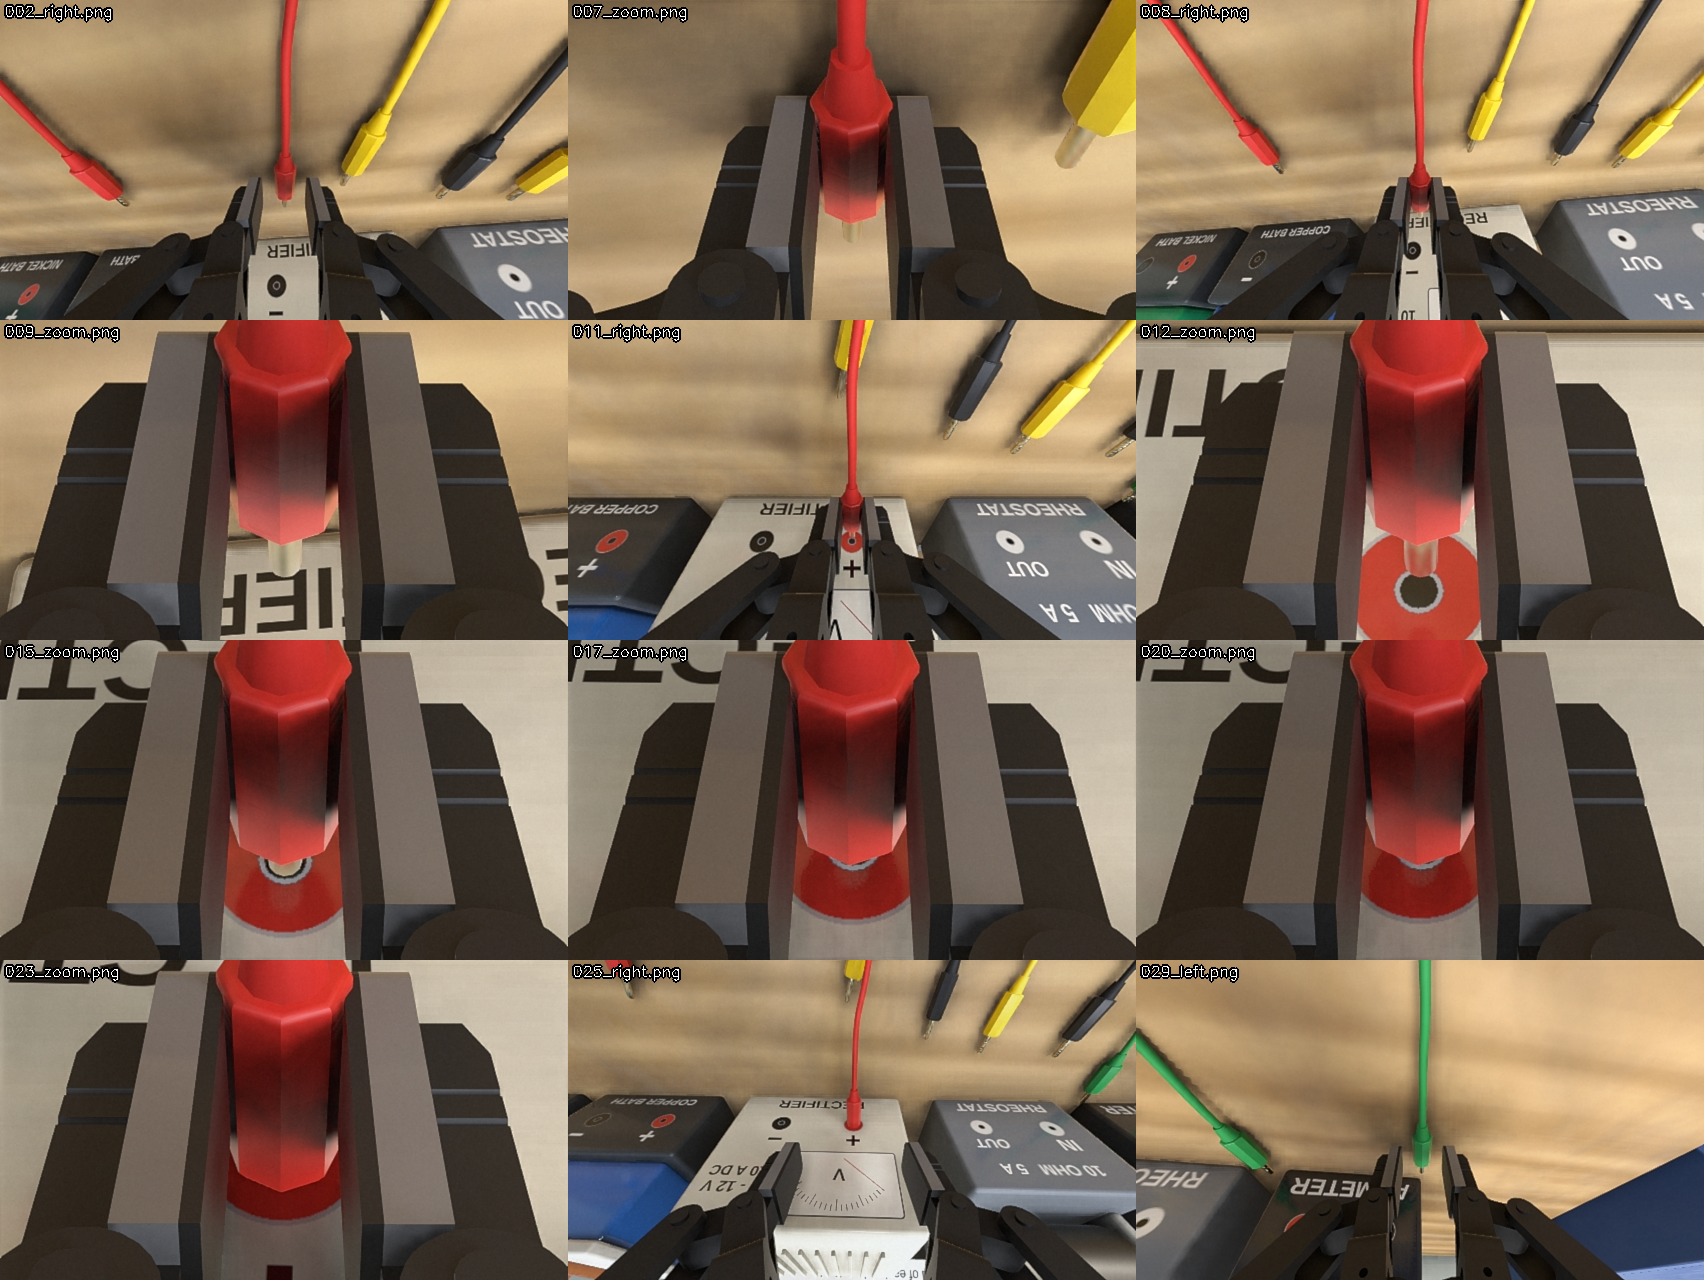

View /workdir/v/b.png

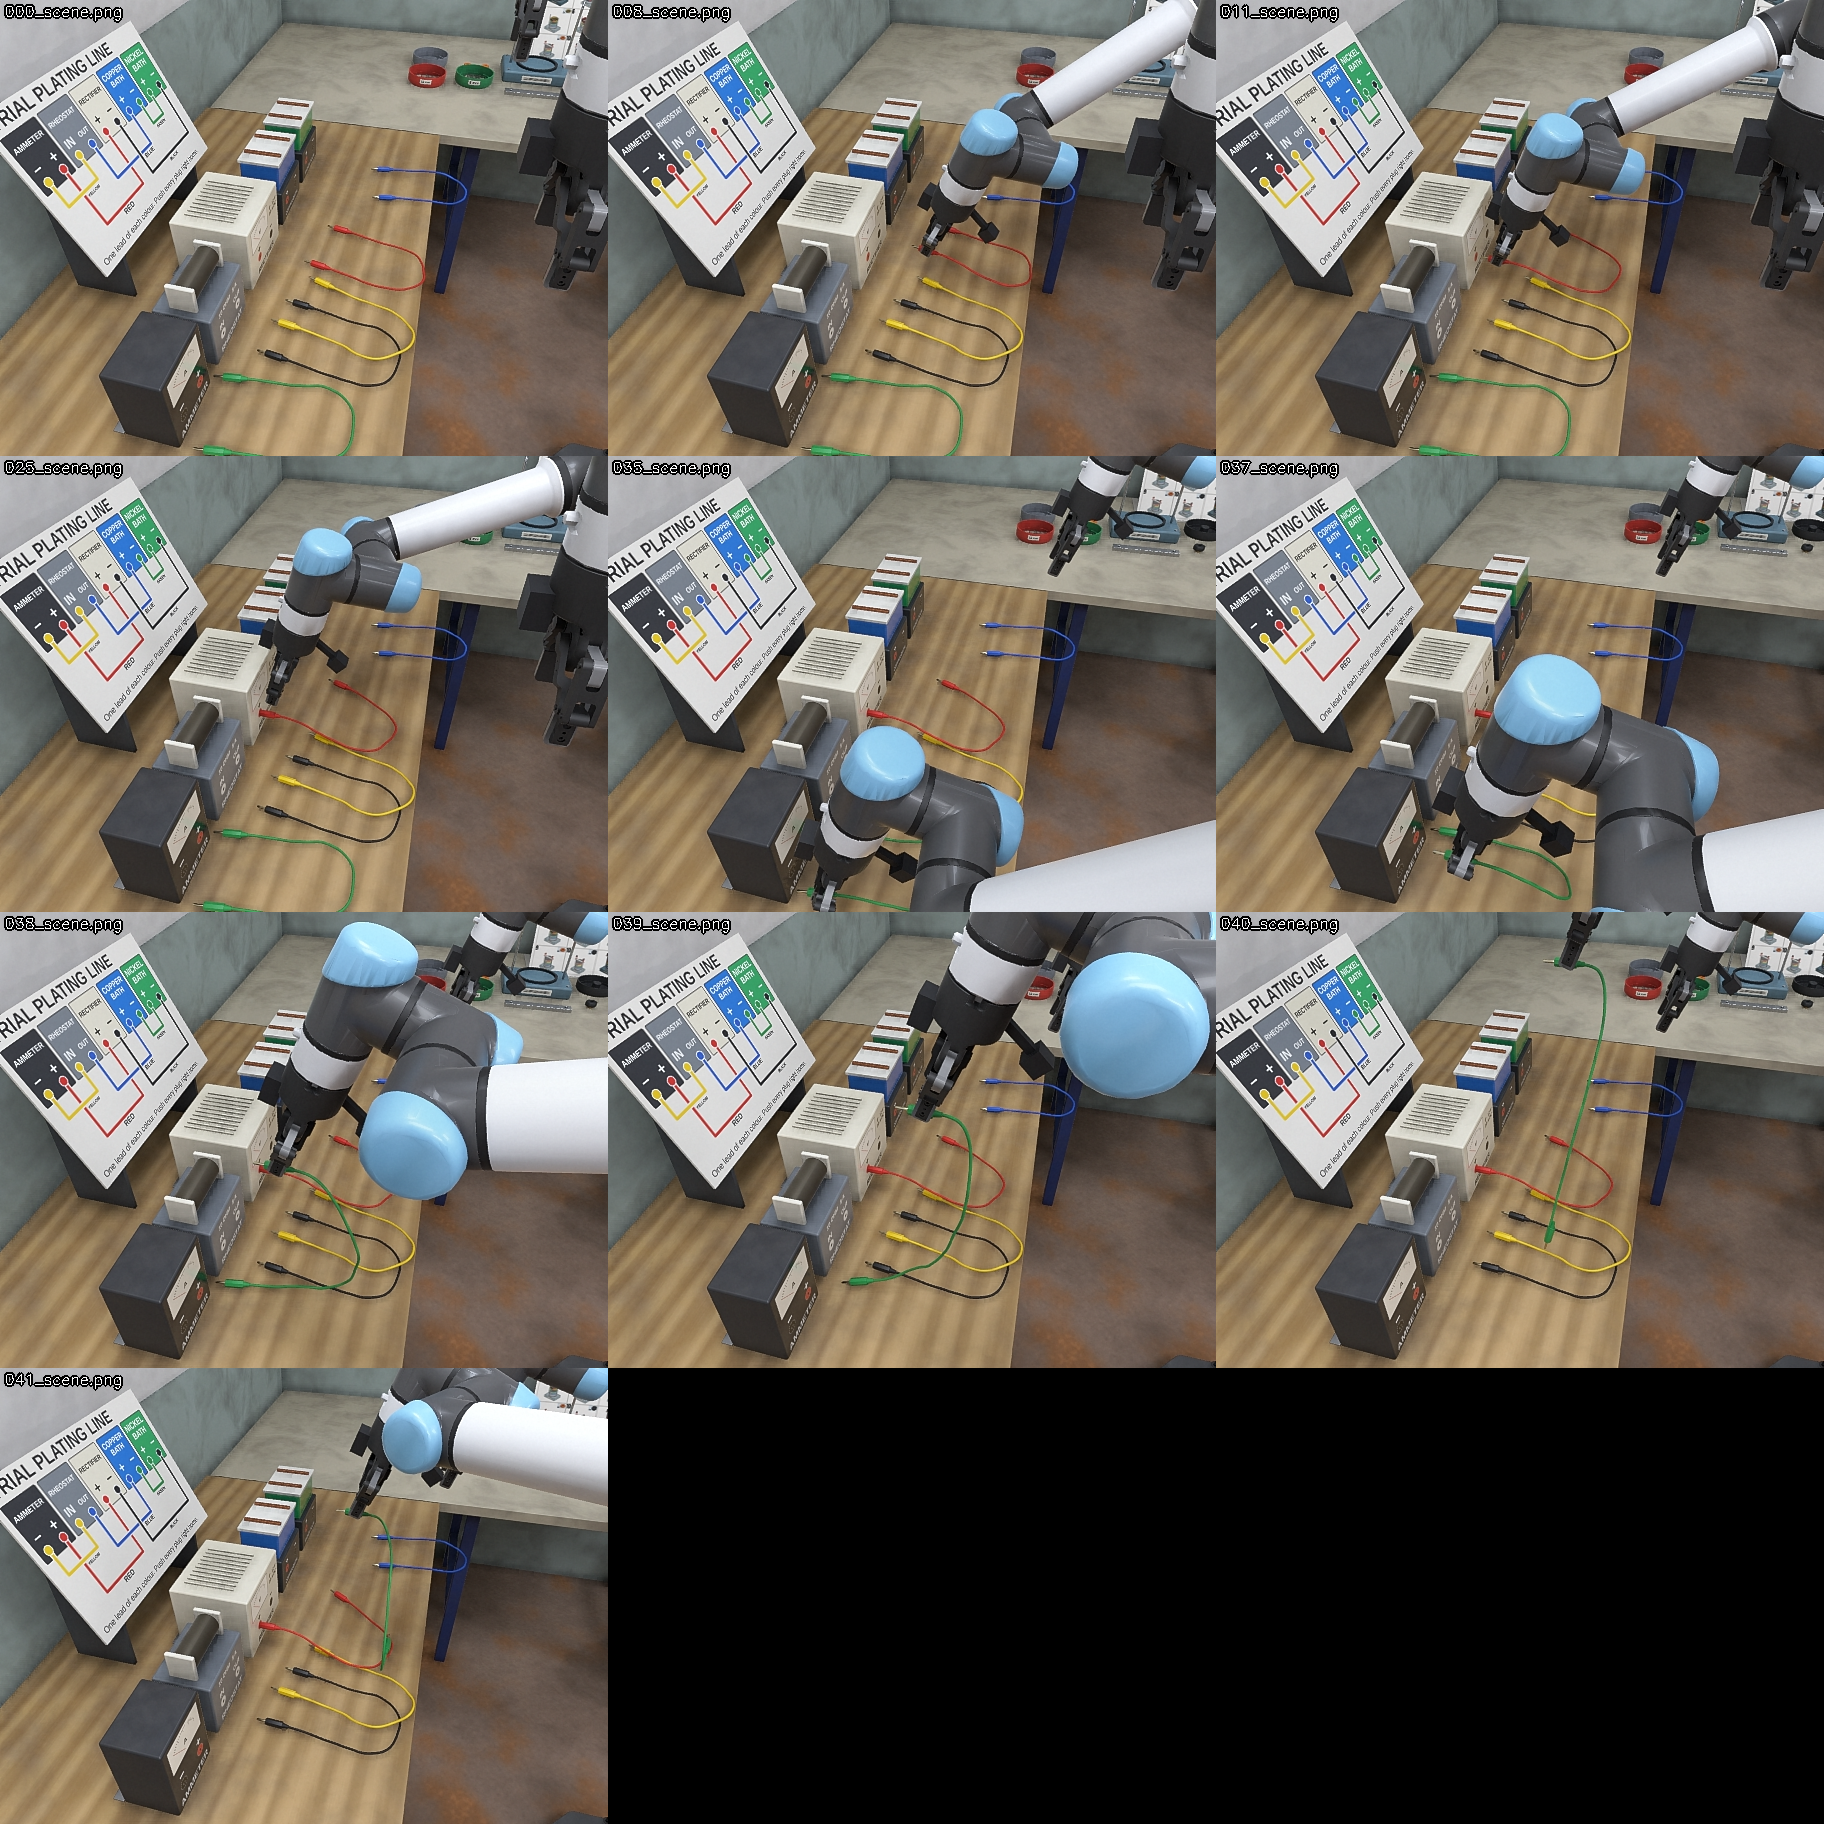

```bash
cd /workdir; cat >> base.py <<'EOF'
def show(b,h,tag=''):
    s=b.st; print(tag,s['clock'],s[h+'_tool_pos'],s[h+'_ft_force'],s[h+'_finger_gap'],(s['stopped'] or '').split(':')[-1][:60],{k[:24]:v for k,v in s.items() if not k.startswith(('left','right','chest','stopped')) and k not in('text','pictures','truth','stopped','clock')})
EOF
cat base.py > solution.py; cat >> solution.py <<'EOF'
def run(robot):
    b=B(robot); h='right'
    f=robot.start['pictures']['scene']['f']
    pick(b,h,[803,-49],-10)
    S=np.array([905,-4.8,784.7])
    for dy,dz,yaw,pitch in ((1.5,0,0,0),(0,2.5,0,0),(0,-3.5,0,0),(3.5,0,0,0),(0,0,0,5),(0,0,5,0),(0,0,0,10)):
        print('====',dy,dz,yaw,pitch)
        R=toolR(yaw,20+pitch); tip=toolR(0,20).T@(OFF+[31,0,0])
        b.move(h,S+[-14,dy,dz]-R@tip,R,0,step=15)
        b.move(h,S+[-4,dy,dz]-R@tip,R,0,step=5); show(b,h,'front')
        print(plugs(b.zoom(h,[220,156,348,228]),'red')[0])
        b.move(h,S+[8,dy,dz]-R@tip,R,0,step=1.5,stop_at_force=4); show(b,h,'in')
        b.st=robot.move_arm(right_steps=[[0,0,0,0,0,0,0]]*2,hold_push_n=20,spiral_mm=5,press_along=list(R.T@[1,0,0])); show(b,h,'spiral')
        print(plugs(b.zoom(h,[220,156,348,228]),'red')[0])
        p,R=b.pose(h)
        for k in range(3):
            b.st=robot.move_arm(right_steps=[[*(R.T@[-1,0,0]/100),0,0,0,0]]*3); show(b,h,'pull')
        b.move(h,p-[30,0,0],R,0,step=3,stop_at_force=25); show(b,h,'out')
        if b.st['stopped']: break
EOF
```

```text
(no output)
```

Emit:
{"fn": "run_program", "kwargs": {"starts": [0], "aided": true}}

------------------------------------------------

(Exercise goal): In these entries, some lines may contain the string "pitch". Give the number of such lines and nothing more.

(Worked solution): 3